It is well known that the sanctions system has long been an important element of international trade in the insurance sector. A very recent decision of the High Court in the case Mamancochet Mining Limited v. Aegis managing Agency Limited and others  EWHC 2643 (comm) is the first real decision on the issue of the formulation of some of the sanction clauses in insurance contracts.
The case concerned the theft of a steel shipment owned by the plaintiff, deposited on Iranian territory. Mamancochet Mining sought to enforce the insurance cover offered by a policy with Aegis, which contained the following clause: “…. no (re)insurer shall be liable to pay any claim [that]… would expose that (re)insurer to any…trade or economic sanctions, Laws, or Regulations of the European Union, United Kingdom or the United States of America”, against the opinion of the insurers complained of who argued that the payment of the insurance claim exposed them to the risk of infringement of the sanctions, and this circumstance was sufficient to trigger the Sanction clause.
The judgment also analysed the implications arising from the application of Council Regulation (EC) No. 2271/96 (so-named “Block Regulation”), which prohibits Community entities from complying with certain US sanctions. The picture was complicated by the fact that there were multiple changes in the US system of sanctions against Iran between the signing of the policy and the ruling.
The US withdrawal declared on 8 May 2018 by the Joint Global Action Plan (“JCPOA”) has in fact led to the reintroduction of US sanctions, which were previously lifted following the entry into force of the JCPOA. This is the so-called“snap back”, which the US has declared by granting 90 and 180 days to ensure This is the so-called“snap back”, which the US has declared by granting a period of 90 and 180 days to ensure a transition in relation to activities and contracts being executed.

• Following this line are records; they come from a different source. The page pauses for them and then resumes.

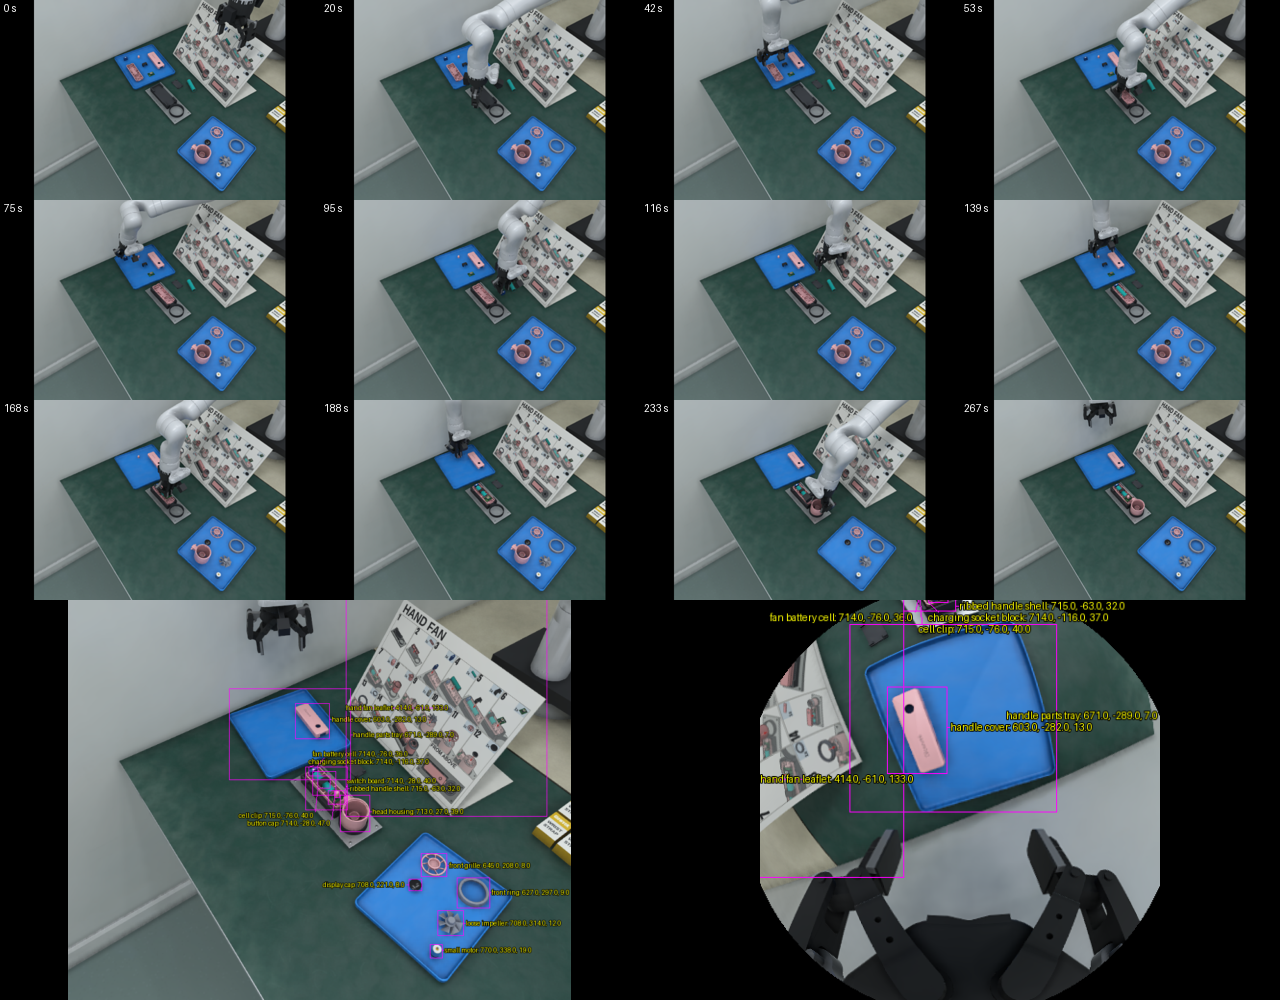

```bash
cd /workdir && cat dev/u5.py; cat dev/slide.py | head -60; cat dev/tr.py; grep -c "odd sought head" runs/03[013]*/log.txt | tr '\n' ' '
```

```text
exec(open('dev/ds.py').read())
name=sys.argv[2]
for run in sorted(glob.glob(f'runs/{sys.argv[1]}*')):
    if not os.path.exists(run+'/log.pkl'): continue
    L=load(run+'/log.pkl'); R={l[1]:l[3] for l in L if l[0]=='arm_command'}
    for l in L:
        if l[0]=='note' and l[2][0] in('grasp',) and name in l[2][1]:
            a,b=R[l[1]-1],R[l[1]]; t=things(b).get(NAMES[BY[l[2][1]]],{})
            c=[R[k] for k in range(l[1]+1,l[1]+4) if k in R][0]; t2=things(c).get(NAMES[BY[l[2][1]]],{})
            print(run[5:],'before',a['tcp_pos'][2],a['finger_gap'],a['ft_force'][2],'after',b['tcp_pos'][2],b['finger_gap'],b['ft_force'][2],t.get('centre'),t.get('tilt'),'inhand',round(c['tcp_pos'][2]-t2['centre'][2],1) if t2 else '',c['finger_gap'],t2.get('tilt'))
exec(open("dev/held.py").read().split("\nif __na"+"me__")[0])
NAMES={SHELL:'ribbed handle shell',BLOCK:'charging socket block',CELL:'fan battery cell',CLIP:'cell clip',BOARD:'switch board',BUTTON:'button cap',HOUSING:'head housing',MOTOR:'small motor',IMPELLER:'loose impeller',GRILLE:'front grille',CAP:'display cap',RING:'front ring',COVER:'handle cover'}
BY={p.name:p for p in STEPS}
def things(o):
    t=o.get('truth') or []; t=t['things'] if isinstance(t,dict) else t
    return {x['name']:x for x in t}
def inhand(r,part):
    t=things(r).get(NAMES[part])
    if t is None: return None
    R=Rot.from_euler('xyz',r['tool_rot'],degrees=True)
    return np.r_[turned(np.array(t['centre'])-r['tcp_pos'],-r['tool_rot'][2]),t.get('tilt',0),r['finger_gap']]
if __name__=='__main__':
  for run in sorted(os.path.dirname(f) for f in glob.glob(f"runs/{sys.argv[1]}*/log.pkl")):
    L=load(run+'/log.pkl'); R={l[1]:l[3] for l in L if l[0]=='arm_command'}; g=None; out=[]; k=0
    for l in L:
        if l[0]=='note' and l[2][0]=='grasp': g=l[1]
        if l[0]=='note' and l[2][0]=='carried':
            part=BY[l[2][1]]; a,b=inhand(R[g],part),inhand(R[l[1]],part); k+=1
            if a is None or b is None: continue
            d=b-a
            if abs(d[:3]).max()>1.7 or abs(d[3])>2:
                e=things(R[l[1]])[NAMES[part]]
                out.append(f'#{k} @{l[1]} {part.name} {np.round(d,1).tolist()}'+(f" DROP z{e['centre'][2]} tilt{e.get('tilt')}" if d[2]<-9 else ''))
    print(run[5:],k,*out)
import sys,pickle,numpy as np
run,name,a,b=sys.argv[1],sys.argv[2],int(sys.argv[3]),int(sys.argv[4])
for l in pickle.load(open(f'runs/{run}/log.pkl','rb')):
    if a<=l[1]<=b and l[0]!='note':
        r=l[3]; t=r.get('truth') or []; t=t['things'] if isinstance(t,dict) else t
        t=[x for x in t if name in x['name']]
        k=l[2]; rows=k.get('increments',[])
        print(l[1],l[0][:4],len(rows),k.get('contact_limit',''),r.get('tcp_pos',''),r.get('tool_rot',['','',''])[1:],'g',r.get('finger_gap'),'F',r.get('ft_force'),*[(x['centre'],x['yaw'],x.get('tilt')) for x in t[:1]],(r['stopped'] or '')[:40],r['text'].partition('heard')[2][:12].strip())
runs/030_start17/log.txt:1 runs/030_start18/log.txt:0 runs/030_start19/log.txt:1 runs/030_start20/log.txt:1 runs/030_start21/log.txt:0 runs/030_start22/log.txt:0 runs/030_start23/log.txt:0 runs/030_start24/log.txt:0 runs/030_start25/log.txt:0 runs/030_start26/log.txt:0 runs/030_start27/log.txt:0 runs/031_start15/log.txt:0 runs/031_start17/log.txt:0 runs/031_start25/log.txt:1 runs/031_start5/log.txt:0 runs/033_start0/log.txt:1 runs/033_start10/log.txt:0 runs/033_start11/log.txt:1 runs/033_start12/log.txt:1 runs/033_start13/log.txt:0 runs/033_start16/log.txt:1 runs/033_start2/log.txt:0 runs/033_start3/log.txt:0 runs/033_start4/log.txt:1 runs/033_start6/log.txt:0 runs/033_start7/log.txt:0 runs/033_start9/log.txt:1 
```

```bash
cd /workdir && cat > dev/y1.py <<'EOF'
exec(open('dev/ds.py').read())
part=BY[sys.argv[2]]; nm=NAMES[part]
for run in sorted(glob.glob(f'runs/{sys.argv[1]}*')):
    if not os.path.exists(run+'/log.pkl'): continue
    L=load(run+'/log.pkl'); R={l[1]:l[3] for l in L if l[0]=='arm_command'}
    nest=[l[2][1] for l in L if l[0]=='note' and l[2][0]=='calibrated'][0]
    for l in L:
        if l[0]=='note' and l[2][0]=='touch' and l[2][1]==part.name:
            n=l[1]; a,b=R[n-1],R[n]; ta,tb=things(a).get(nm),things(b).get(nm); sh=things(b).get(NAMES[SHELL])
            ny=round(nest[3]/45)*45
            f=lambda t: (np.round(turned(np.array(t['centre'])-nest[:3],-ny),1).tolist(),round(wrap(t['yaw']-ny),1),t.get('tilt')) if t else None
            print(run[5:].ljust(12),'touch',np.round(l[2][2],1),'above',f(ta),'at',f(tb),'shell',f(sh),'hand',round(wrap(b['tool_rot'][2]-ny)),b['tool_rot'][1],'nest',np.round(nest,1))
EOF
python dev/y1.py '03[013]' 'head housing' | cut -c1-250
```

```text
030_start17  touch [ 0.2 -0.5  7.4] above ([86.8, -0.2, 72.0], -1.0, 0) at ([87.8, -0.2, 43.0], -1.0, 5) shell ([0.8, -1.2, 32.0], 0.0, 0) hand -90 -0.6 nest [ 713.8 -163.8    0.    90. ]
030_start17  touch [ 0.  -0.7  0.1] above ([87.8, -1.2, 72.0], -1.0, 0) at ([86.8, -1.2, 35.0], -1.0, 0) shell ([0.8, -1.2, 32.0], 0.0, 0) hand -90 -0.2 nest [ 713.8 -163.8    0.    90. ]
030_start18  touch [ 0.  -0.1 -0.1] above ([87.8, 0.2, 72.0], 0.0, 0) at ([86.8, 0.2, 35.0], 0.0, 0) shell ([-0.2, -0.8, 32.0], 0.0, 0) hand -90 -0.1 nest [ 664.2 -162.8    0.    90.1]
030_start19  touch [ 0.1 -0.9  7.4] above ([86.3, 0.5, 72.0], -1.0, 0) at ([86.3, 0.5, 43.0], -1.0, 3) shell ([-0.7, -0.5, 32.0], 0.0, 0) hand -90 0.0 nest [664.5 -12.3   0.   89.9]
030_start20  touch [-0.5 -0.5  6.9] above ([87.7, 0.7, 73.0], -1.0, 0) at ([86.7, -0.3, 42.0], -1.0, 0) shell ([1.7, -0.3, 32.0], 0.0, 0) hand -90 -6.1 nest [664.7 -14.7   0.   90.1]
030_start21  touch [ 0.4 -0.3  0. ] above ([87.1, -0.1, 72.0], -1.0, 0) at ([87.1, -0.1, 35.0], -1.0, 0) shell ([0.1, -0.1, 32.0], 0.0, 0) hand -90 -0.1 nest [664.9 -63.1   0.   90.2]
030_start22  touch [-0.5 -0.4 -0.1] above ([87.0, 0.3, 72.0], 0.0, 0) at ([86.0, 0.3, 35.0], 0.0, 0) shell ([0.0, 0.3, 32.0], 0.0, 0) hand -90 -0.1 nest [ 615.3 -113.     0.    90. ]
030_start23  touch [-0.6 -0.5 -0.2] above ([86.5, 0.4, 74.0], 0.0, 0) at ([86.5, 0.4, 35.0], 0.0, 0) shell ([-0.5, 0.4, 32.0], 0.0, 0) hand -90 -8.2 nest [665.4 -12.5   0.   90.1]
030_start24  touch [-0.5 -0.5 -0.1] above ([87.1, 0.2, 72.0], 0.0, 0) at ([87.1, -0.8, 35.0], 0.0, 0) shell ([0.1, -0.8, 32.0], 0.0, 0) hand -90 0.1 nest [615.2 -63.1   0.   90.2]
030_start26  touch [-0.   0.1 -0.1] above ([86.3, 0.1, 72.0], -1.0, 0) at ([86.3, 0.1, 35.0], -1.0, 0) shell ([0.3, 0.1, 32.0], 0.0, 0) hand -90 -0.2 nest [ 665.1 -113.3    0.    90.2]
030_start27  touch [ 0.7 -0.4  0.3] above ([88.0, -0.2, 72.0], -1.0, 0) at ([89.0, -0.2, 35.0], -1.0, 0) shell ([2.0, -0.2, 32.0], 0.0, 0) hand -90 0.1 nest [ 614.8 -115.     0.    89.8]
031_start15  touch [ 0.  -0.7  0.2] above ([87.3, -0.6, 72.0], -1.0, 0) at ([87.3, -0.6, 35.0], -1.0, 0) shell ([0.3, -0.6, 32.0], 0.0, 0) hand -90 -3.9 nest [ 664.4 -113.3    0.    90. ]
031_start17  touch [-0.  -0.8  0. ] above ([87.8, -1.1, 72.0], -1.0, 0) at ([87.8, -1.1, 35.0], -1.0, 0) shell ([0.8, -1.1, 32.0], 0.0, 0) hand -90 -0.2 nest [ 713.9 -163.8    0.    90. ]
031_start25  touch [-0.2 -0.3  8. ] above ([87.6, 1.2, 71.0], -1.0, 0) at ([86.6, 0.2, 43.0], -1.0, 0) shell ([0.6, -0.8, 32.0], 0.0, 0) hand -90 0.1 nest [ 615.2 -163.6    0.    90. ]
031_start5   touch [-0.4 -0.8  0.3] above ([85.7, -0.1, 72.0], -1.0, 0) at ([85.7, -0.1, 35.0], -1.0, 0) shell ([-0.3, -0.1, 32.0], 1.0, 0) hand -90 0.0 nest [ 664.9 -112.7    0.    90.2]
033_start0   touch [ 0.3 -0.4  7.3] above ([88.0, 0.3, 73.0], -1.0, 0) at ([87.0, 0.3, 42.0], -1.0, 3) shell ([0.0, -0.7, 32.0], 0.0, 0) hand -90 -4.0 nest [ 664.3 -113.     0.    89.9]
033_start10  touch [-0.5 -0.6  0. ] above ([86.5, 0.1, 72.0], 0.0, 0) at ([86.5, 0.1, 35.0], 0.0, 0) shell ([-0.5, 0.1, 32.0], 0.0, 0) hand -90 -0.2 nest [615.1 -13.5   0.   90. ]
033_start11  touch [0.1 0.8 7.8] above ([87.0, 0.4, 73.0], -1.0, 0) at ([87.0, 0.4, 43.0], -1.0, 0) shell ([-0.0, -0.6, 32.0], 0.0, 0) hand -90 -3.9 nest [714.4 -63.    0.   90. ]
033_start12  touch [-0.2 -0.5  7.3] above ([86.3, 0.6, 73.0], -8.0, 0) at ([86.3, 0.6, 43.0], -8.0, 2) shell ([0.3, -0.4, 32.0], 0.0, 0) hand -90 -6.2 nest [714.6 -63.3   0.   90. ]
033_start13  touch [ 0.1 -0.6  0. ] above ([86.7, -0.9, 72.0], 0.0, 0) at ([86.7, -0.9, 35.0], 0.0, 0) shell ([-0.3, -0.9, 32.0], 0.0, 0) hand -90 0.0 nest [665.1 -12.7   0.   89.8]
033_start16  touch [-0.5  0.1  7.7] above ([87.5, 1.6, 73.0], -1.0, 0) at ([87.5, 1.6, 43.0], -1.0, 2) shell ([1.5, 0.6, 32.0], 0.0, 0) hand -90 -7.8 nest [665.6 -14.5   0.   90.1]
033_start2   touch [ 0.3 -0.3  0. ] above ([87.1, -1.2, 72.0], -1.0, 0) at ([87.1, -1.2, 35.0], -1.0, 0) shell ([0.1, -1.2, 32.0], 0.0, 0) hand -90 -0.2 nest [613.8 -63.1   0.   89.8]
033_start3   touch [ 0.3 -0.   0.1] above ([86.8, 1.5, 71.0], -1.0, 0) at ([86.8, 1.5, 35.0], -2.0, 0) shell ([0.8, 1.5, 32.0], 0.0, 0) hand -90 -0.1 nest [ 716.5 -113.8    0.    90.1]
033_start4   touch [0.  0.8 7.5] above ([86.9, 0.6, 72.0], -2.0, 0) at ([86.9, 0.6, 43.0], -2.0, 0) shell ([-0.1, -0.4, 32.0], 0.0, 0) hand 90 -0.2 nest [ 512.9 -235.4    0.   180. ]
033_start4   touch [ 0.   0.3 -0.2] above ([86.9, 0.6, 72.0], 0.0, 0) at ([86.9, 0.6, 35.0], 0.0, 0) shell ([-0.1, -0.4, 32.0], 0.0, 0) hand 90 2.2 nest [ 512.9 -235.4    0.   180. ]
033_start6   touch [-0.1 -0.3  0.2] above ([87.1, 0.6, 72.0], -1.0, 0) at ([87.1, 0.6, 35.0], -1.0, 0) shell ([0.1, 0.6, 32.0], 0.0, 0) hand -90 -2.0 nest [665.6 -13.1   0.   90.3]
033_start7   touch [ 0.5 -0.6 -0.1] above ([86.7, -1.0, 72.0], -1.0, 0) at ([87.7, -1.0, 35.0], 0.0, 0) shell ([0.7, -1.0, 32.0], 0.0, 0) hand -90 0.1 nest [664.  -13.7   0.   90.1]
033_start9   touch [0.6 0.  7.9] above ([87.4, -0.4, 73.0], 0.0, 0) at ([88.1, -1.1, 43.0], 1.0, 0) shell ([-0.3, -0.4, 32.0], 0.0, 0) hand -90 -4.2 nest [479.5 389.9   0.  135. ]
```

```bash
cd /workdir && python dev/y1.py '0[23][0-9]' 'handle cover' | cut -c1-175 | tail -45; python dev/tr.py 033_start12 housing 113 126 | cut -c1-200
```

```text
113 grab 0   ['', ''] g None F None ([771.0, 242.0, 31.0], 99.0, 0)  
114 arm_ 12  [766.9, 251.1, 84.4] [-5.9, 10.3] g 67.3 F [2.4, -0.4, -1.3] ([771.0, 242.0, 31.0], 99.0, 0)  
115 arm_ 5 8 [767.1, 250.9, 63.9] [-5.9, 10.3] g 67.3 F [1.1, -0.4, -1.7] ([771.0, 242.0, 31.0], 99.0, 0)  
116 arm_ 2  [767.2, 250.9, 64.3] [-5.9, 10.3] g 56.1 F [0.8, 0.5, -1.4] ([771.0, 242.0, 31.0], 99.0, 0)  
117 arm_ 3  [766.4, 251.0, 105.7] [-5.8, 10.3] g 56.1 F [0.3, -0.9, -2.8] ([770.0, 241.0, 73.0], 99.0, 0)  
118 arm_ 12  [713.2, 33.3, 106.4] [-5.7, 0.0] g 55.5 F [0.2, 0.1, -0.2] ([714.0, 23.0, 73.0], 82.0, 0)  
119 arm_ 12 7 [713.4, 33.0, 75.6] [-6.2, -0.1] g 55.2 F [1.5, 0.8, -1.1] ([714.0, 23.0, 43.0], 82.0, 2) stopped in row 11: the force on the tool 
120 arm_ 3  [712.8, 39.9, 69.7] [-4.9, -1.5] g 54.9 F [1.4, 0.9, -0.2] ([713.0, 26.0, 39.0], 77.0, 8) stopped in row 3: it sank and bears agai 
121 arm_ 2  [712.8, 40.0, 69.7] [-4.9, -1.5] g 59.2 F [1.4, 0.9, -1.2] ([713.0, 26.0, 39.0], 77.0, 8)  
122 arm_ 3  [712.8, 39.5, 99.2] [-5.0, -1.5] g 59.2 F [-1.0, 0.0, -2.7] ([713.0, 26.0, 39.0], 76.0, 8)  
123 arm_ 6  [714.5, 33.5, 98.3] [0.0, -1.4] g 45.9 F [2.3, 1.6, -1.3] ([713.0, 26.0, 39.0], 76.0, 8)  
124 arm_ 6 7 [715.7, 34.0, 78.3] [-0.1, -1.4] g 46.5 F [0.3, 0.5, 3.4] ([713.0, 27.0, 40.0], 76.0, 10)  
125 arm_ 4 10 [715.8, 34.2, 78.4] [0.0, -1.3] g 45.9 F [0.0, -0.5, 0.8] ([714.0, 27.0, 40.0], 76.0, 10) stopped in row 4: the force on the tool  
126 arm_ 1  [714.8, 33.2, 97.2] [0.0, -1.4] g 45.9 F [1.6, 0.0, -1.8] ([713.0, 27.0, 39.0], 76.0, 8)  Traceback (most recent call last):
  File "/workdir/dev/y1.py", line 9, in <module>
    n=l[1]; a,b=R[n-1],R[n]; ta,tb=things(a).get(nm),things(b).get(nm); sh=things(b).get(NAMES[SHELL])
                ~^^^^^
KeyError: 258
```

US sanctions were therefore reinstated on 6 August 2018 and then fully restored on 4 November 2018. Following the withdrawal of the United States and the extraterritorial application of the sanctions reintroduced for EU companies in trade with Iran, the European Union has taken some counter-measures to safeguard the interests of EU companies investing and trading with Iran, and in particular the updating of the EU Block Regulation, which therefore provides a shield for EU companies against the extraterritorial effects of US sanctions against Iran.
In the present case, the Court made a distinction between exposure to sanctions and exposure to a risk of sanctions, taking the view that the Sanction clause in the policy could only justify non-payment if, in particular, the insurer who had been sued had shown that a payment resulted in infringement of the sanctions. On the other hand, the mere risk of an infringement could not be considered included in the policy settlement.
In particular, Judge Teare took over “…the language and context of the clause show that the meaning of the clause which would be conveyed to a reasonable person is as follows. The clause provides that the insurer is not liable to pay a claim where payment would be prohibited under one of the named systems of law and thus “would expose” the defendants to a Sanction“.
The Court also held that the Sanction clause, where it operates, merely suspends the insurer’s payment obligation, not completely extinguishes it.
The judgment is undoubtedly interesting and relevant, although it reflects some of the specificities of the case analysed. The expression “expose to sanctions” is found in many Sanction clause texts, but many of these clauses have different and more restrictive formulations.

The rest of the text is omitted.